Meine eigene Biografie ist untrennbar mit einer so genannten Migrationsgemeinde verknüpft - am 10. Juni 1987 wurde ich in der Christian Church Elim in Hamburg auf das "persönliche Bekenntnis zu unserm Herrn und Heiland Jesus Christus (...) in den Tod Jesu hineingetauft (...) und der Gemeinde Jesu Christi hinzugetan" - in diesem Falle einer schwarzafrikanisch geprägten Pfingstgemeinde. Integration ist tatsächlich keine Einbahnstraße.
Meine jetzige baptistische Heimatgemeinde, die Stuttgarter Martin-Luther-King-Kirche, weist viele Mitglieder und Freunde mit Migrationshintergrund auf - und gibt einer tamilischen Gemeinde Unterkunft. Die Zusammenarbeit zwischen der "deutschen" und der "tamilischen" Gemeinde könnte sicherlich intensiviert werden, aber auch hier ist die Integration eindeutig gelungen.
Im Hinblick auf die Integration von "Ausländern" sollte man sicherlich auch nicht die Leistung freikirchlicher Missionare vergessen. Mission bedeutet dabei freilich nicht "Heiden zwangsbekehren", sondern Konvivenz, Nachbarschaftsarbeit.

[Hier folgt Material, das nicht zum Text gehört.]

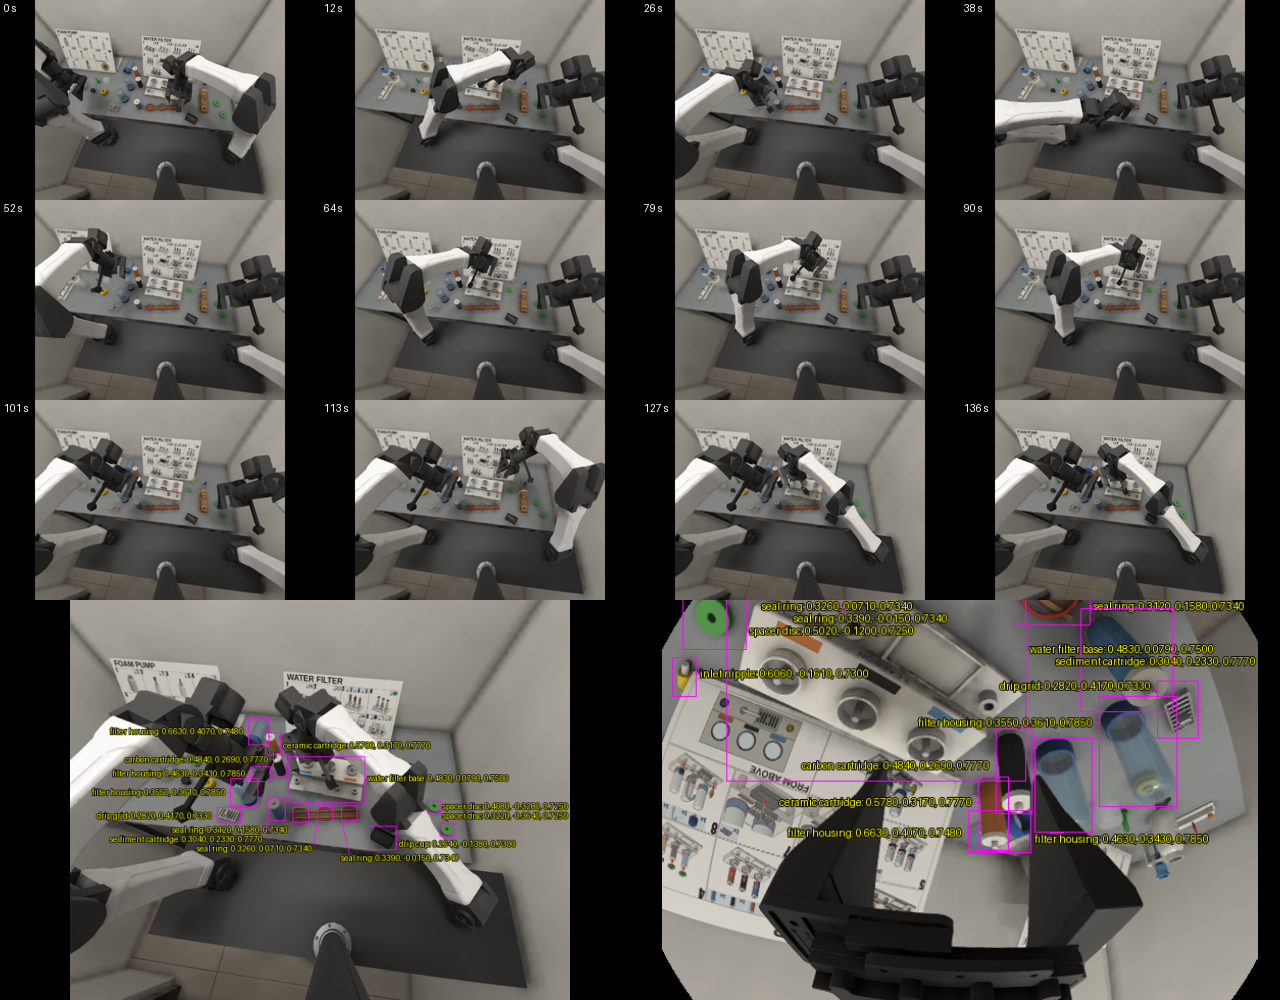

Nicht wenige erfolgreiche Integrationsbiografien kamen erst durch das engagierte Wirken freikirchlicher Missionare zustande.
Eine besondere Rolle spielen in diesem Zusammenhang natürlich "Missionare mit Migrationshintergrund", von denen es in den Freikirchen etliche gibt, die nicht nur unter "Ausländern", sondern auch unter "Deutschen" wirken.
Wie dem auch sei, was die kleinen Freikirchen in Sachen Integration leisten, sollte nicht ignoriert, sondern beachtet und wertgeschätzt werden, auch wenn es natürlich hier und da Entgleisungen gibt. Die geschehen jedoch nicht "fahrplanmäßig", sondern sind eben "Unfälle", die man studieren sollte, um sie zukünftig zu vermeiden.
Wer sich mit den Migrationsgemeinden in Deutschland befaßt, sollte sie freilich nicht auf den Faktor "Migration" oder eine Gruppe der "Ausländer" reduzieren, sondern sie in erster Linie als christliche Gemeinden in Deutschland wahrnehmen.
Daß jedenfalls "Multikulti" nicht tot ist, beweisen zahllose Freikirchen. In vielen von ihnen ist "Multikulti" eine Erfolgsgeschichte.